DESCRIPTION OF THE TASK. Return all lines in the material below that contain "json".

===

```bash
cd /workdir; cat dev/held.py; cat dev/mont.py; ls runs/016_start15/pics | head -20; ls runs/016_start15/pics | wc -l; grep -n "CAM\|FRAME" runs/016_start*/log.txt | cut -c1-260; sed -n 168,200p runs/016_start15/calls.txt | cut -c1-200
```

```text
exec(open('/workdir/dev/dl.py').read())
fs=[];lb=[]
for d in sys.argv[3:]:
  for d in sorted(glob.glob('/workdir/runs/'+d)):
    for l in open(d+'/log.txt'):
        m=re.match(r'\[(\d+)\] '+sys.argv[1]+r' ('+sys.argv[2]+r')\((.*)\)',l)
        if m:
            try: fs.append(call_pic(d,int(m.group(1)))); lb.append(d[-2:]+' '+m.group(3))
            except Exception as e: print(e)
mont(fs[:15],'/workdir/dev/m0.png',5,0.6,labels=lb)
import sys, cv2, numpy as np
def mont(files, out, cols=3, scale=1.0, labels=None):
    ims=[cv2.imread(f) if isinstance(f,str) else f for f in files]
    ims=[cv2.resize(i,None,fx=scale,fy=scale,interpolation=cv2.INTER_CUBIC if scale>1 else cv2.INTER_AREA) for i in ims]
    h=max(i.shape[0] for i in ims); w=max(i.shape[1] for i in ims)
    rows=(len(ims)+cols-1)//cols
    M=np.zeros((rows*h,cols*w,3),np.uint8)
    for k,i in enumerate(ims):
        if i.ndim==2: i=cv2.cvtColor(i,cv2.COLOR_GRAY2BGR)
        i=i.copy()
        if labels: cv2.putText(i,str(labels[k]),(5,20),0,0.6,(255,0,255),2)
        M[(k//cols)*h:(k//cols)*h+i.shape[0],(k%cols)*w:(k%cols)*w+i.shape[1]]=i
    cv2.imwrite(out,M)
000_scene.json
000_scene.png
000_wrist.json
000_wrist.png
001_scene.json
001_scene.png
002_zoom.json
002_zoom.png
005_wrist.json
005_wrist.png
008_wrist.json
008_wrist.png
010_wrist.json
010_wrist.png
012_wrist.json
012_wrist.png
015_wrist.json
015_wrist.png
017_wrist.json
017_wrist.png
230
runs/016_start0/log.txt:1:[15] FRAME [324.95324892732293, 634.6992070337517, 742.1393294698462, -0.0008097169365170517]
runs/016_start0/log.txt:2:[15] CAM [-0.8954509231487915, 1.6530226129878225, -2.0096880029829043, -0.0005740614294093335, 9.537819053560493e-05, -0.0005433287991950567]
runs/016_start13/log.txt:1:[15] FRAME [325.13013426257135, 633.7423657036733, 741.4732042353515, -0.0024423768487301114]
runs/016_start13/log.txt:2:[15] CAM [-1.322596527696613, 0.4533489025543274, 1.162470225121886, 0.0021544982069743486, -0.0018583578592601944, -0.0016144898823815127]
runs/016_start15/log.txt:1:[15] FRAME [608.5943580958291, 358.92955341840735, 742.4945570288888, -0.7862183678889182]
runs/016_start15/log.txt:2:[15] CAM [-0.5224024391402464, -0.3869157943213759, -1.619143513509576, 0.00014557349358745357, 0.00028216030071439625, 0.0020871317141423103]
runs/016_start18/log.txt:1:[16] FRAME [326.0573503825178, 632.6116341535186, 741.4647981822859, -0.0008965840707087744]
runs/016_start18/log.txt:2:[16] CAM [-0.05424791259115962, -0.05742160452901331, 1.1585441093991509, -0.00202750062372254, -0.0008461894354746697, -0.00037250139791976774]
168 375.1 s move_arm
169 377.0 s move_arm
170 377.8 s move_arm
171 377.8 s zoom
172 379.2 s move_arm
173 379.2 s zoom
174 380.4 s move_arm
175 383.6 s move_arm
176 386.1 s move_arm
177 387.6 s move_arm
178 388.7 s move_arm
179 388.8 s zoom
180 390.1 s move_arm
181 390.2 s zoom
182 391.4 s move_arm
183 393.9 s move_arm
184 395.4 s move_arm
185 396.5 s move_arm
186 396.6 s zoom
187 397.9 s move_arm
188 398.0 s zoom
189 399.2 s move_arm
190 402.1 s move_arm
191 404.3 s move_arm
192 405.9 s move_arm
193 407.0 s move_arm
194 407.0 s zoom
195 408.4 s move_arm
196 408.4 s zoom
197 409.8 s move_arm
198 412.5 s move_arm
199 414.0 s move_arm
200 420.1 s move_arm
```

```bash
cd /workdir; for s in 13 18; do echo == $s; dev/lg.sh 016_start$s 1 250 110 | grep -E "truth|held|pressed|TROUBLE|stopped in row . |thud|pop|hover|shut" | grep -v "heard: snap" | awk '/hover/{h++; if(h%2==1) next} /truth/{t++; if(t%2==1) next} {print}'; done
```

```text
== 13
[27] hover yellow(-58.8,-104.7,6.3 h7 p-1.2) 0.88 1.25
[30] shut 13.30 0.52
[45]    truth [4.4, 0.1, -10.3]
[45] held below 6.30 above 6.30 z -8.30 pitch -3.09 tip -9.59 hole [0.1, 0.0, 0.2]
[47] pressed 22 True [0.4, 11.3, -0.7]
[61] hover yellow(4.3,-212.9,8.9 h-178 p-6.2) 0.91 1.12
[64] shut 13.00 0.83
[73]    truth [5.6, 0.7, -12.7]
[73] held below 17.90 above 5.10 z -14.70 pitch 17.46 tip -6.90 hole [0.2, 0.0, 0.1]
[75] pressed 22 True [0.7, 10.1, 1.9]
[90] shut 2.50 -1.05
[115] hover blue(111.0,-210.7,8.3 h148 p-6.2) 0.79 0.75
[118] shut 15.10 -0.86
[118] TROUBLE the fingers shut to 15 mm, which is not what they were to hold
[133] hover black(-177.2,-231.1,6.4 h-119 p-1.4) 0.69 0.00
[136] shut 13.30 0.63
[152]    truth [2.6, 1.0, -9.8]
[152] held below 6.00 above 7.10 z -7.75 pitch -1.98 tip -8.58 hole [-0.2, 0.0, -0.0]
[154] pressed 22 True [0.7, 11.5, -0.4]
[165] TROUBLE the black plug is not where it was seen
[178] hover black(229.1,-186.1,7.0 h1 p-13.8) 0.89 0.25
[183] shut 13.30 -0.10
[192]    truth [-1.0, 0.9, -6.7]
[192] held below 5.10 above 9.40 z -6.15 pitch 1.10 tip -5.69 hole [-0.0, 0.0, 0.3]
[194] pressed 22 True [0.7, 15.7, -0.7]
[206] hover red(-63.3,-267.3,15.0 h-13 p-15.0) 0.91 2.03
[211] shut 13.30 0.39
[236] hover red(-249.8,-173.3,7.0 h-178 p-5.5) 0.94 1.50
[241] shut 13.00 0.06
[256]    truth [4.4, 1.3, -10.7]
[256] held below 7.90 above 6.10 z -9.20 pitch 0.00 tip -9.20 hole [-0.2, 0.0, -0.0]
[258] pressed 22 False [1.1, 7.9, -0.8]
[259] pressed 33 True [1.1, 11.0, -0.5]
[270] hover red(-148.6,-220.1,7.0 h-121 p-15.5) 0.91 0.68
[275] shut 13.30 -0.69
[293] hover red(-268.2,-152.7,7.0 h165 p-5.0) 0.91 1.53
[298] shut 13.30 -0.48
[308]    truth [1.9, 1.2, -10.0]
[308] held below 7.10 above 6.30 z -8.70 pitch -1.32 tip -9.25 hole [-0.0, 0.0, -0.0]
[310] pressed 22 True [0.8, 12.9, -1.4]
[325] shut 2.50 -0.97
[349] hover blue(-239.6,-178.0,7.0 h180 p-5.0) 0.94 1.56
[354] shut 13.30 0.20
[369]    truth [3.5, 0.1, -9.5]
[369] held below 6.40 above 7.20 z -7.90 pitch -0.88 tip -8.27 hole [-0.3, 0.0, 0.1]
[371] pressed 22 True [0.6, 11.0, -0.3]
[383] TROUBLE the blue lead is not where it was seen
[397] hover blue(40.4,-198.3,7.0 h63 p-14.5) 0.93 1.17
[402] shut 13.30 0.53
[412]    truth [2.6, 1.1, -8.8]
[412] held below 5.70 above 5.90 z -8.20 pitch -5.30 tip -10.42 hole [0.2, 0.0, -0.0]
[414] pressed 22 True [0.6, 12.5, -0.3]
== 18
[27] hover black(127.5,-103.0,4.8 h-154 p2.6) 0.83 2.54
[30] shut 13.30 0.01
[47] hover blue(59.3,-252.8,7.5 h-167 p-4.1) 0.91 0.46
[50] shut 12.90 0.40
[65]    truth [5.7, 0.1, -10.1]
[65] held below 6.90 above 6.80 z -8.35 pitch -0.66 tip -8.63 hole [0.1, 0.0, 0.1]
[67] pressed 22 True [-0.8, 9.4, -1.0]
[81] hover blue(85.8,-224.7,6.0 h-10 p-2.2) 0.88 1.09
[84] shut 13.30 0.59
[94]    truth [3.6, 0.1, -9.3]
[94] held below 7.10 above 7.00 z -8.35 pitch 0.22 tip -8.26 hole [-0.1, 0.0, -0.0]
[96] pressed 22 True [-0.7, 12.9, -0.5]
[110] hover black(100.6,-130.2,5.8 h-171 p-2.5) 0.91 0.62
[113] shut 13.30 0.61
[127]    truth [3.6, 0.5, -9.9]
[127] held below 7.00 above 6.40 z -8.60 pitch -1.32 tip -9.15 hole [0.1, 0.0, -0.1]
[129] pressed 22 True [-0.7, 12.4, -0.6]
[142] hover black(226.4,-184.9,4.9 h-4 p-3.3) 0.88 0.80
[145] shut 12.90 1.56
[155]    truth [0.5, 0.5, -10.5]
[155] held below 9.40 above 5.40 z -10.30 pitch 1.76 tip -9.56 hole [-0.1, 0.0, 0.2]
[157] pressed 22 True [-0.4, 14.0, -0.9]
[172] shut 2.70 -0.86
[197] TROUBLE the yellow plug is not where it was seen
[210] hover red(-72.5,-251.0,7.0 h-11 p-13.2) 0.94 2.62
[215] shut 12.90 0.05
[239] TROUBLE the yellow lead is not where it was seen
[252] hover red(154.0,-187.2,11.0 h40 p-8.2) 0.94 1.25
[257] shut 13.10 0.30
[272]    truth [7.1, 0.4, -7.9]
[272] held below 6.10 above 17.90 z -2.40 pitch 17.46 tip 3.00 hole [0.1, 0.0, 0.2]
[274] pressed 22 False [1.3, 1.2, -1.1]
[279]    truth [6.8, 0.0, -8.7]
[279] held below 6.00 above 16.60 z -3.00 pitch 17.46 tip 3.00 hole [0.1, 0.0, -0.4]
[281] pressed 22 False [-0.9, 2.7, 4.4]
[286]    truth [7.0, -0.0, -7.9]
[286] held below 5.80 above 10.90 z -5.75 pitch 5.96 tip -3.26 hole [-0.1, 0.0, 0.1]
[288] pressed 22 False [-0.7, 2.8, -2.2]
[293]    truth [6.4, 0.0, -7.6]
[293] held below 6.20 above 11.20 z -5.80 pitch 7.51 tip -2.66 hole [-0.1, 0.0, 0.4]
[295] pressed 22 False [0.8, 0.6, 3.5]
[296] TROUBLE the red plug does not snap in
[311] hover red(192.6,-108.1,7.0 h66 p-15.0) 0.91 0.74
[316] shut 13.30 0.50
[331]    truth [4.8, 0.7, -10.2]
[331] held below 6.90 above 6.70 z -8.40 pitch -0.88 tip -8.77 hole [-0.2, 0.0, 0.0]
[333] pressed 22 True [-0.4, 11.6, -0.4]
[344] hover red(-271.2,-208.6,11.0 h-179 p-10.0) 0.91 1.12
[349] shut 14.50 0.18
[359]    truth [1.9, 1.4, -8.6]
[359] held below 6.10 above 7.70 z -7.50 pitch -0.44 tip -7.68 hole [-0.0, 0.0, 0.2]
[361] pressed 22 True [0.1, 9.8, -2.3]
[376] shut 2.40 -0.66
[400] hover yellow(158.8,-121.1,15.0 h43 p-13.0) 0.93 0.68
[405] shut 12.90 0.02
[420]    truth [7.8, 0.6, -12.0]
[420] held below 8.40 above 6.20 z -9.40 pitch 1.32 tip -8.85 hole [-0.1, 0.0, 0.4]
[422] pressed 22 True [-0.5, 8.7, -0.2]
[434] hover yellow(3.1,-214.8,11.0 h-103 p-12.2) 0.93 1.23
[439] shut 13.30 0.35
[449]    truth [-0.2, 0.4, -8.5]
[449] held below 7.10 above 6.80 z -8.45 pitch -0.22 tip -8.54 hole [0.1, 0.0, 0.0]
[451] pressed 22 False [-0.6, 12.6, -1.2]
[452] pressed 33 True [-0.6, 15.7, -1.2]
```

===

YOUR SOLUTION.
000_scene.json
000_wrist.json
001_scene.json
002_zoom.json
005_wrist.json
008_wrist.json
010_wrist.json
012_wrist.json
015_wrist.json
017_wrist.json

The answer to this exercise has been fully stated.